La tensión crece cada día. Ahora Álvaro se queja de todo: que el piso es pequeño, que los vecinos hacen ruido, que “huele a casa vieja”. ¿Vieja? Es un bloque de los 90 y acabo de reformarlo. Empiezo a sospechar que el problema no es solo el trayecto. ¿No querrá vivir aquí porque es “mío”? Le pregunté: “Álvaro, si viviéramos con tus padres, ¿también te quejarías?”. Dudó y luego masculló: “Allí también queda lejos, pero al menos hay más espacio”. ¿Más espacio? ¿Así que mi piso no es suficiente?
Hablé con mi madre buscando consejo. Me escuchó y dijo: “Lucía, el matrimonio es compromiso. Si lo pasa mal, buscad un punto medio”. ¿Pero cuál? ¿Alquilar nuestro piso y mudarnos donde a él le venga bien? ¿O quedarnos aquí soportando sus quejas? Propuse otra opción: que Álvaro buscase trabajo más cerca. Es ingeniero, hay ofertas. Pero él resopló: “¿Qué dices? Llevo diez años en esta empresa, no voy a dejarlo”. ¿Y yo sí debo dejar mi casa?
Ahora me siento atrapada. Una parte de mí quiere mantenerme firme: es mi hogar, tengo derecho a vivir donde me sienta bien. Pero la otra teme que esto destroce nuestro matrimonio. Quiero a Álvaro, no deseo pelearme, pero sus quejas me exasperan. A veces me siento culpable, como si yo le obligara a sufrir. Pero luego pienso: ¿por qué debo sacrificar lo mío? Él sabía dónde viviríamos cuando dijo que sí. ¿Por qué ahora debo ceder?

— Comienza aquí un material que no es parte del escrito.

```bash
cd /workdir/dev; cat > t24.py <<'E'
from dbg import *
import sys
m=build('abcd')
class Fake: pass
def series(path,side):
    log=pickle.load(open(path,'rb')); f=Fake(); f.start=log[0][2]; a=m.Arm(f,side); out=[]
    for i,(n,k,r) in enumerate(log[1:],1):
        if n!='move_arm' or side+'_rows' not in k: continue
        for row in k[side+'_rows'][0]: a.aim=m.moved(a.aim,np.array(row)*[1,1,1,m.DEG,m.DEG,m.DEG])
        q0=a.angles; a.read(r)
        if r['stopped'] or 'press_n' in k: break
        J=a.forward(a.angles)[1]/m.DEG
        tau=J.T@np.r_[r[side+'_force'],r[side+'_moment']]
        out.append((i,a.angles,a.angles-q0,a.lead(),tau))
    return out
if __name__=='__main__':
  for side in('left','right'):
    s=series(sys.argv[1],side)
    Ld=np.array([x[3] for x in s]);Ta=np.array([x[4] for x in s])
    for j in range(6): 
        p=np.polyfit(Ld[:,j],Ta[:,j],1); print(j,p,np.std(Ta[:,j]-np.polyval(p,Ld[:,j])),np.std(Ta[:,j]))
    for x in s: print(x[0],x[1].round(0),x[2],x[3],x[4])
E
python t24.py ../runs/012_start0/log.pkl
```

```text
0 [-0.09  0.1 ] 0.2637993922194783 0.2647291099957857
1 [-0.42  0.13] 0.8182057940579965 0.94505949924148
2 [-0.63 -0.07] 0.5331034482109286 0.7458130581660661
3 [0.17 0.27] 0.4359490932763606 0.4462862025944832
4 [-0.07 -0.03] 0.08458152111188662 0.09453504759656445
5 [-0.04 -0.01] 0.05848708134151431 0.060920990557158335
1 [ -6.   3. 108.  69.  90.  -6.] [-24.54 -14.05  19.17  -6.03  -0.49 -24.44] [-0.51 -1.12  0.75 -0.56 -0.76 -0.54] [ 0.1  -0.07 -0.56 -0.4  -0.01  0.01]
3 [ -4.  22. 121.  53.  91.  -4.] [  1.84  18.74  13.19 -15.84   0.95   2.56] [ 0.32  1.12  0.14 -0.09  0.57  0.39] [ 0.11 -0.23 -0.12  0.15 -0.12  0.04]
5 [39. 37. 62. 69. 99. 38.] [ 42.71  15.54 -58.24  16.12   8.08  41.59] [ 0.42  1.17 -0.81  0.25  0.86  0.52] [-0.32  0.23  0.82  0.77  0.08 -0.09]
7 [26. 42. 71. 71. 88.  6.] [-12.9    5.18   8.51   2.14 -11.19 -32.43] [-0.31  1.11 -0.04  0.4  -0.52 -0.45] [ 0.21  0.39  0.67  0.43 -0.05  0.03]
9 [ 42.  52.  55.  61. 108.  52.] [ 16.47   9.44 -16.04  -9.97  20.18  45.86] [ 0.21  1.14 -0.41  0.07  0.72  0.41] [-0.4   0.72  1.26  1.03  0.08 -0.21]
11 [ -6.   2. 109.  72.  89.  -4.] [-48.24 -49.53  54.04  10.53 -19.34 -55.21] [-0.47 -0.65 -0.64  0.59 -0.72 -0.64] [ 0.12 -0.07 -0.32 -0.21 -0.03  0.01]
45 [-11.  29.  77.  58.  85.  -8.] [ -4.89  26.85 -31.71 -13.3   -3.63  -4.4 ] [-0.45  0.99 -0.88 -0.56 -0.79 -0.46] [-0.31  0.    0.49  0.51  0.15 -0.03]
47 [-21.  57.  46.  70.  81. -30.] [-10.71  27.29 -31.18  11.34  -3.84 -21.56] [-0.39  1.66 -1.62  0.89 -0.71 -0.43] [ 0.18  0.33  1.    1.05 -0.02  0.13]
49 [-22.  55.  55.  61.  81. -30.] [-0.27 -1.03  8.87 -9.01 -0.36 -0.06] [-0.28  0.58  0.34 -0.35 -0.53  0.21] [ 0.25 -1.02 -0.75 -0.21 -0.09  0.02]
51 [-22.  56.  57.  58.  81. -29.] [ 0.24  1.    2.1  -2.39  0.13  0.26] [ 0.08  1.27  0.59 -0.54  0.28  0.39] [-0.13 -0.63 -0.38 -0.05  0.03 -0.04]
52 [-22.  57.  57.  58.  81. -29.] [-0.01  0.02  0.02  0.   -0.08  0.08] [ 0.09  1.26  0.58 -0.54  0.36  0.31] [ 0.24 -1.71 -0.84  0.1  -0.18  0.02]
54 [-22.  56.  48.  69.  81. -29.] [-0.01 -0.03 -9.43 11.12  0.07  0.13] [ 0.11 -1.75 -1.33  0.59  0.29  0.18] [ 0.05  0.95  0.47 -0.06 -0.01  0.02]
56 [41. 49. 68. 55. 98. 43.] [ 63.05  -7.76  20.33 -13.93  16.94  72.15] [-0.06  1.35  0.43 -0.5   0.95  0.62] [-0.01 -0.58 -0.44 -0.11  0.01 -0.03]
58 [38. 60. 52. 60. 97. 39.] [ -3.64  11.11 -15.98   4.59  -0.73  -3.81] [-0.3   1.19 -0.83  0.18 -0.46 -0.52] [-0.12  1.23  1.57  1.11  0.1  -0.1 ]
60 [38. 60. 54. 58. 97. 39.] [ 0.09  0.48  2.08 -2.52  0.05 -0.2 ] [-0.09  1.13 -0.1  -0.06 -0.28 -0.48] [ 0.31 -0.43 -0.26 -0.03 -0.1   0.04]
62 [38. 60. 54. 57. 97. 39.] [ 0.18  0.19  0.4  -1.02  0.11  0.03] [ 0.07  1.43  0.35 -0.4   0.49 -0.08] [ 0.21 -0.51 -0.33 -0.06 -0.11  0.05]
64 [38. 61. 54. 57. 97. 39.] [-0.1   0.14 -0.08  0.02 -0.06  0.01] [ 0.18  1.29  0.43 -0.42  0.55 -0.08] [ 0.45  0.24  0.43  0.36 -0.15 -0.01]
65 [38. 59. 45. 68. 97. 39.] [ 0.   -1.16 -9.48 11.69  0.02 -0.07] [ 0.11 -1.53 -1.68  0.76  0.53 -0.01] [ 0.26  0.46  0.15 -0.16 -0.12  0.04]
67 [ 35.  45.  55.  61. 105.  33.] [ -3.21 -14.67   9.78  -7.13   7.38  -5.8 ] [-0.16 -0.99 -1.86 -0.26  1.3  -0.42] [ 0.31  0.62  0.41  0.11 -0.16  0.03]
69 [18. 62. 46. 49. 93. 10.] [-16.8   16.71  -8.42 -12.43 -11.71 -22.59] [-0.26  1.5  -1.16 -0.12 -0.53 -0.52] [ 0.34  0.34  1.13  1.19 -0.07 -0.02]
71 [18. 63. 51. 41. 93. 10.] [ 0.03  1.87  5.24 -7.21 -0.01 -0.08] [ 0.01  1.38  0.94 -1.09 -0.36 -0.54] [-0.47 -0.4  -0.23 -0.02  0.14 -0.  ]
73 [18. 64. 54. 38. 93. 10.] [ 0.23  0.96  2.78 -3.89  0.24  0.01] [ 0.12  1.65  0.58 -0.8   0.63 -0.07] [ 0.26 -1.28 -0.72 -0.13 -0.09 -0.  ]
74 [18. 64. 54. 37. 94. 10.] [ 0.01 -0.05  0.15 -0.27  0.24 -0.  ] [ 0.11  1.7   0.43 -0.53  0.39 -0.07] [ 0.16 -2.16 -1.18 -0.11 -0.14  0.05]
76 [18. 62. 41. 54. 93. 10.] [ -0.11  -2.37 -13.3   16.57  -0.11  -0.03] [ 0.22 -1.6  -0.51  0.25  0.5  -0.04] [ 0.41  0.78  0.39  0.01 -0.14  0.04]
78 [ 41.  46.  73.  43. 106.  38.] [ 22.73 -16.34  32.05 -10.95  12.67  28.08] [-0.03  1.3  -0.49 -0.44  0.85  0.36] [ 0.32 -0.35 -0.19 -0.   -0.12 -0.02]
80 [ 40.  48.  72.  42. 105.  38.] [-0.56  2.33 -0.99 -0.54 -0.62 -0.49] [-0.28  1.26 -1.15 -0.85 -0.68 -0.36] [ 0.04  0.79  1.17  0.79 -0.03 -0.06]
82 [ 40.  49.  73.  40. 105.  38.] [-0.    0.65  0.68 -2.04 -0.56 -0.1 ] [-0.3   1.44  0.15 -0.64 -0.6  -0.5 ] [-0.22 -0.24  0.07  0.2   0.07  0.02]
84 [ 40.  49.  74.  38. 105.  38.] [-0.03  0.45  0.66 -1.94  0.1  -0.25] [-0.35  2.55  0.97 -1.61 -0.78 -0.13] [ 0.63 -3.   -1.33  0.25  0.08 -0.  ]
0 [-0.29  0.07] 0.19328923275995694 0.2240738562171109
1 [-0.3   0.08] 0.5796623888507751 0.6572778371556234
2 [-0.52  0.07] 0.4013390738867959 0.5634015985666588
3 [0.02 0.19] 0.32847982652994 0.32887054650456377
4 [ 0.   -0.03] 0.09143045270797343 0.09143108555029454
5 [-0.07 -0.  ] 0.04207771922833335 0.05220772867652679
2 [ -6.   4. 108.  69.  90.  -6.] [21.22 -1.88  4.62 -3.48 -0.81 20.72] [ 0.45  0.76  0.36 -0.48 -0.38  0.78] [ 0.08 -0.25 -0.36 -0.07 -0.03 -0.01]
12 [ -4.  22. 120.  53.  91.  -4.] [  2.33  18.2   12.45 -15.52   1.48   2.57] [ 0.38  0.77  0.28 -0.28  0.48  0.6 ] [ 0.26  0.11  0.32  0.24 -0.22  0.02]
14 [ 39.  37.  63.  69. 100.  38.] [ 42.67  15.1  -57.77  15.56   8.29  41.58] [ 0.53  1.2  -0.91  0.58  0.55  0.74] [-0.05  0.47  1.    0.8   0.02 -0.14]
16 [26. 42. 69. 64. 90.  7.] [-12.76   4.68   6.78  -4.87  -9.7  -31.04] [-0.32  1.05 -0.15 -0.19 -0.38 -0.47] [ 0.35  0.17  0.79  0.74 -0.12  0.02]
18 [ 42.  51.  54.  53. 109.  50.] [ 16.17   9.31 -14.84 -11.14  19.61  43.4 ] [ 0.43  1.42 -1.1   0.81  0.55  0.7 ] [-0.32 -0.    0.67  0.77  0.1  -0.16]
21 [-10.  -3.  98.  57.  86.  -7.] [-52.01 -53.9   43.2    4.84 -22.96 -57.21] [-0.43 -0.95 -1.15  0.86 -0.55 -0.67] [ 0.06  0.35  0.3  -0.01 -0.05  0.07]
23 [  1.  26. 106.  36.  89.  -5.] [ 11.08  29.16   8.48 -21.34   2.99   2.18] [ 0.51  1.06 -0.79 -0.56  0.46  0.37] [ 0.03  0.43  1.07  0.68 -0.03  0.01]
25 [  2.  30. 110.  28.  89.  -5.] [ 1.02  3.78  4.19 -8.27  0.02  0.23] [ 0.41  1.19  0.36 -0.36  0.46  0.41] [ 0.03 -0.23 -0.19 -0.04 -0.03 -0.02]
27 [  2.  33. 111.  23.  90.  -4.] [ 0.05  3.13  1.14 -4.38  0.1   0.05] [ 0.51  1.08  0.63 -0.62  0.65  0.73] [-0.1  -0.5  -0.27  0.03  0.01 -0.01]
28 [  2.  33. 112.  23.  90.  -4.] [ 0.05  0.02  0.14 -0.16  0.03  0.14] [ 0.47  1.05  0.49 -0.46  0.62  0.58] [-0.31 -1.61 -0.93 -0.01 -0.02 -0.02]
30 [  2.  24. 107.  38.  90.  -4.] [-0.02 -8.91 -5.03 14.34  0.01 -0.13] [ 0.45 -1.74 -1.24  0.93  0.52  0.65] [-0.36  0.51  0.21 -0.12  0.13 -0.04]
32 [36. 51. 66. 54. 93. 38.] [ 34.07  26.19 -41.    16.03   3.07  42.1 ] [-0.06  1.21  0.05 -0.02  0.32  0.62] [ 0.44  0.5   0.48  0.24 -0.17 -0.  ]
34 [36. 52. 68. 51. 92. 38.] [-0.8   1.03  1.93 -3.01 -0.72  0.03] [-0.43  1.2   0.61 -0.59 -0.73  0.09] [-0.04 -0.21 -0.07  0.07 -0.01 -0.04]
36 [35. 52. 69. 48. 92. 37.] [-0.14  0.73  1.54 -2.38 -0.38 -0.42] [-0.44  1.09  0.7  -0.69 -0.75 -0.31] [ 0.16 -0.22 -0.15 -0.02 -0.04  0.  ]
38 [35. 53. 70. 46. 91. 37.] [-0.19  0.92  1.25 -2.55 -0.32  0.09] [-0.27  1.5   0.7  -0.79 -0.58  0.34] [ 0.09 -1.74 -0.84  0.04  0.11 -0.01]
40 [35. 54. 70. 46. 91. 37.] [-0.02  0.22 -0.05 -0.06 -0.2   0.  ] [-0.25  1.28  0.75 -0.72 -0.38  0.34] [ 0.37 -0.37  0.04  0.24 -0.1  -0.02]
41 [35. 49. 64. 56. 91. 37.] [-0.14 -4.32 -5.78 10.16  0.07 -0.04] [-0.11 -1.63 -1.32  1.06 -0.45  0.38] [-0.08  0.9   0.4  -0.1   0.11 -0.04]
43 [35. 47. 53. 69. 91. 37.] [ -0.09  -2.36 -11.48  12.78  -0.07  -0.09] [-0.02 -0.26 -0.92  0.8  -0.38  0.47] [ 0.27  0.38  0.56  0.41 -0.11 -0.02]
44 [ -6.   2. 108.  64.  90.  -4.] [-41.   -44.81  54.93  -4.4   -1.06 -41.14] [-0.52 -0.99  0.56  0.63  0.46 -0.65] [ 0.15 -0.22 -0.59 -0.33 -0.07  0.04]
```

Me he dado hasta fin de mes para decidir. Quizá alquilemos algo a medio camino entre su trabajo y el mío. Pero la idea de que mi piso quede vacío o con extraños me destroza. O tal vez Álvaro recapacite y deje de protestar. No lo sé. De momento, intento no estallar cuando vuelve a hablar del tráfico. Pero una cosa la tengo clara: esta es mi casa, y no quiero perderla. Ni siquiera por amor. ¿O, quizá, el amor no debería obligarte a elegir?